How to waste millions on an LMS by confusing features with benefits

These days, whizz-bang platforms in the world of e-learning are aplenty. The problem is that great content isn’t. In fact, the typical experience of e-learning content remains so negative that to many outsiders the word itself seems somehow doom-laden and ill-fated. (Forget this preconception at your peril, by the way.)

Now imagine an empty Facebook – no friends, no comments and no memes – and you are imagining the actual appeal to the learner of that shiny platform which looked so good at the Learning Technologies show. (Or you are imagining the final years of Friendster, MSN Spaces or Bebo … !)

Yet the continuing assumption that platforms somehow replace the content in them is what drives vendors to invest millions in developing clever platforms (and put them on sale at prices which are not so clever) whilst ignoring the most important person: the learner. She is not interested in features, but in benefits.

And real benefits are derived from content. Think about Wikipedia. That simple combination of useful learning and easy collaboration is the explosive formula you should be aiming for. Now think about search engines before Google arrived. That overburdened, ‘desperate to be useful’ mess is what you are not aiming for.

My point is that all features really do is facilitate the smooth delivery and discussion of content. Some features are indeed revolutionary, but mimicking those won’t redeem a poorly planned content strategy. And be economical – a feature which is cool but not used may as well not be there at all.

The uncomfortable truth which LMS vendors don’t like to mention is that spending your pennies wisely on an affordable open-source option can do this facilitating just as well as spending millions on a proprietary one. Let the content sing – and make sure it can sing. That’s your why. The platform is just the how.

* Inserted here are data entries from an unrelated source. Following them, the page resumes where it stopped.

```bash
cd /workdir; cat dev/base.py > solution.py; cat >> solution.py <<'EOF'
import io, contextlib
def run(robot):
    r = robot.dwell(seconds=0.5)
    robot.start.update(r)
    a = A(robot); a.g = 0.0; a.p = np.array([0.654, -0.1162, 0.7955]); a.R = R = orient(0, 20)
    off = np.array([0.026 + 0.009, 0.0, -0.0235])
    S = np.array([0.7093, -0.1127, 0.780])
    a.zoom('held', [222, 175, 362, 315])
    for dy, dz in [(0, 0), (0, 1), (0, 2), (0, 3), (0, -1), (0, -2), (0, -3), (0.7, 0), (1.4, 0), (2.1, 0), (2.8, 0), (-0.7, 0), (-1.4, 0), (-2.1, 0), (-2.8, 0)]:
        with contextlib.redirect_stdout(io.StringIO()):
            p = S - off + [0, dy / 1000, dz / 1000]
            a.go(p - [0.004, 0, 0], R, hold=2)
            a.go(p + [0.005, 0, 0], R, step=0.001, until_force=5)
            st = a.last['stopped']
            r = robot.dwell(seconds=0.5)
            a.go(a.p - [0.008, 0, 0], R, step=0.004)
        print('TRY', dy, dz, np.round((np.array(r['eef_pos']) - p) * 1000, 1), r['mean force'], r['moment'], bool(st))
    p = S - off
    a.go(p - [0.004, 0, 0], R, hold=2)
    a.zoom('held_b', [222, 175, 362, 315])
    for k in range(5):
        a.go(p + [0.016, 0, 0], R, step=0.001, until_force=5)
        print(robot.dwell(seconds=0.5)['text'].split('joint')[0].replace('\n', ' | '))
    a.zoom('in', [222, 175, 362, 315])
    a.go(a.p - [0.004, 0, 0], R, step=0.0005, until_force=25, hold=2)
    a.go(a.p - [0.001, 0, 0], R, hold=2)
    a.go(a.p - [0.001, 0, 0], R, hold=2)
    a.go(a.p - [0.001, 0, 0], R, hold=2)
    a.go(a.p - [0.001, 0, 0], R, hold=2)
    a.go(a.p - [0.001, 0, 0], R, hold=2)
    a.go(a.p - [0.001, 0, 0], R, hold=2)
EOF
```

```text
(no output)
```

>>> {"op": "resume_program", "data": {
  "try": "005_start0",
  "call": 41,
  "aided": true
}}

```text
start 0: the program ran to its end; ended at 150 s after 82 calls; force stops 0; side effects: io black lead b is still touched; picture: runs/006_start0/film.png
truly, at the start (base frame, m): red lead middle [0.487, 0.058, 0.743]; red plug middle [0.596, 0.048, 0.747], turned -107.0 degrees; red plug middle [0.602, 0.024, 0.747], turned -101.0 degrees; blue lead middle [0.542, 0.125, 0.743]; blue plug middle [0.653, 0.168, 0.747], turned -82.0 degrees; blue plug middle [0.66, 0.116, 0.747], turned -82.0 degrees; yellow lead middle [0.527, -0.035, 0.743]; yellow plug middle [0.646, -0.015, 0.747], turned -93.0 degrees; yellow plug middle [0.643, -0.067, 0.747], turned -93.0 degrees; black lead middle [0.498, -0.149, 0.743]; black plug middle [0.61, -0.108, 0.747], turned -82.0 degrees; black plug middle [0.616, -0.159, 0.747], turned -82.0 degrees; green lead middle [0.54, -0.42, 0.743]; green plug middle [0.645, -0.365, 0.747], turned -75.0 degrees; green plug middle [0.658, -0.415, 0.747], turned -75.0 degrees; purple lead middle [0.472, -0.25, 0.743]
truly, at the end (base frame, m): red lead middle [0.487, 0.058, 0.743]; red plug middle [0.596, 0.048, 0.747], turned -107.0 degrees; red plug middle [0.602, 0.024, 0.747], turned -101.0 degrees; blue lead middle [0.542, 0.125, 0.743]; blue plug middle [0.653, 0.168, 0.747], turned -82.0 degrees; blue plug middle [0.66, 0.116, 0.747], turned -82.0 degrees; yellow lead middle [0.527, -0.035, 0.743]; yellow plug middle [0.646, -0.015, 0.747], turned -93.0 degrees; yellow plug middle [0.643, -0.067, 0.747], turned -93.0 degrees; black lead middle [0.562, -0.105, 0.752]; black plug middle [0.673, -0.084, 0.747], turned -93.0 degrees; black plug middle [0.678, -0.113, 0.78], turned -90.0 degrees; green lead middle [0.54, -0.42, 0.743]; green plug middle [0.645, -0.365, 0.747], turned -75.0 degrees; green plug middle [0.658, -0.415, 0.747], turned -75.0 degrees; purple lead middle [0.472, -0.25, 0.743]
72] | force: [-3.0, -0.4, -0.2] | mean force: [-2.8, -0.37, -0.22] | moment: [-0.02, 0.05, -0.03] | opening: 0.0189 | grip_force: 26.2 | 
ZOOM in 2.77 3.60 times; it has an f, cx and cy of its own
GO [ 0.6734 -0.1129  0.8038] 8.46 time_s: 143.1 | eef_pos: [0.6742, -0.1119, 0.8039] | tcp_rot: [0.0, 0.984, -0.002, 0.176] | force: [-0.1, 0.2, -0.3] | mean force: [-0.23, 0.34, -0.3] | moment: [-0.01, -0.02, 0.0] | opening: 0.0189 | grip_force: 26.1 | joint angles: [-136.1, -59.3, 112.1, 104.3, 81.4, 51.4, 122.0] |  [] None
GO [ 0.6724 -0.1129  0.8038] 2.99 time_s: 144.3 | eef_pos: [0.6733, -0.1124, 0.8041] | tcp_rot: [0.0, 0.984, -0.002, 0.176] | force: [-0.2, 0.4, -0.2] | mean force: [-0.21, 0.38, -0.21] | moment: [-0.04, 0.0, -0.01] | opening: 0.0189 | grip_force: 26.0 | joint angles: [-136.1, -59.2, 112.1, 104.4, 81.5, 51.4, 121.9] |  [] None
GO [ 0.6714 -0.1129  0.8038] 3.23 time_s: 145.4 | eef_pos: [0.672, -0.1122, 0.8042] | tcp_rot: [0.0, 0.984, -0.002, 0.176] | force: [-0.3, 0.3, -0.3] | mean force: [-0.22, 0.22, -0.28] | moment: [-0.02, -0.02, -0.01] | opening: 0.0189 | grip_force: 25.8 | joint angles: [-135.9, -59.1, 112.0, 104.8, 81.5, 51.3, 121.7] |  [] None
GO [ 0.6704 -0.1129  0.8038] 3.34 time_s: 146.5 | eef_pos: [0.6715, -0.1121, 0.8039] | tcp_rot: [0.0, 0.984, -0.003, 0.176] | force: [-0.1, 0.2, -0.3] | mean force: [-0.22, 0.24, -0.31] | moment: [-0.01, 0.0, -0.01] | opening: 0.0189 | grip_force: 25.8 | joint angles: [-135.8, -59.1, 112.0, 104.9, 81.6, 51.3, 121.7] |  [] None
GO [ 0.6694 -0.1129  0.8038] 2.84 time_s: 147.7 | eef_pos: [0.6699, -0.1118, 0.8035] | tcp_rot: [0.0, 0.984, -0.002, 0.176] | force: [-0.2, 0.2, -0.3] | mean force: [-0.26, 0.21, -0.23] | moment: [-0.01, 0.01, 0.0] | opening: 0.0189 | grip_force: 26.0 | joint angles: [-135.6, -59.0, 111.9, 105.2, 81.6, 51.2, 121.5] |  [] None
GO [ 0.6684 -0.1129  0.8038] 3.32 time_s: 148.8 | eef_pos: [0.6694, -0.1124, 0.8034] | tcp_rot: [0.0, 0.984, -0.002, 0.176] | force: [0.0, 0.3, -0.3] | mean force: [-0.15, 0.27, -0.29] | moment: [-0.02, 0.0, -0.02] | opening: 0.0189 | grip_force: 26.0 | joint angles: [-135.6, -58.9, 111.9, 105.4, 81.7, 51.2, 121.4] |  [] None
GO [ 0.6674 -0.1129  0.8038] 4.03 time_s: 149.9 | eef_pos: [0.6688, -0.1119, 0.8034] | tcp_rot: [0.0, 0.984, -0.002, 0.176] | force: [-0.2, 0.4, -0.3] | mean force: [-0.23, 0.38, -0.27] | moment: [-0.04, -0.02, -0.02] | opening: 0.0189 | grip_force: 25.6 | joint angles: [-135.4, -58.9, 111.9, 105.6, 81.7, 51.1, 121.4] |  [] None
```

It’s all about conversation

Understanding the ‘why’ before you get to the ‘how’ is another version of the features/benefits problem. A case in point is mobile learning.

The putative ‘how’ of mobile is becoming easy. Most authoring tools now publish in html5. But will html5 redeem courses which are non-interactive, overlong and poorly designed? No. Will dull content become interesting just because it is on a smartphone? Maybe, but not for long. The delivery mechanism is a feature – not a benefit.

The real ‘why’ behind m-learning is the pressing need to create learning which competes with the far higher standards of availability, accessibility and user experience we have come to expect from e-content. This applies to any device.

Above all, you are aiming for a user experience which holds a conversation and rewards the learner for her participation. The first prerequisite to holding this conversation is to speak in her language. The second prerequisite is to have something worth saying.

Technology can help deliver on these prerequisites, but it won’t redefine them out of existence. And if you fail to accomplish either, you may as well have stuck a post-it note to her desk.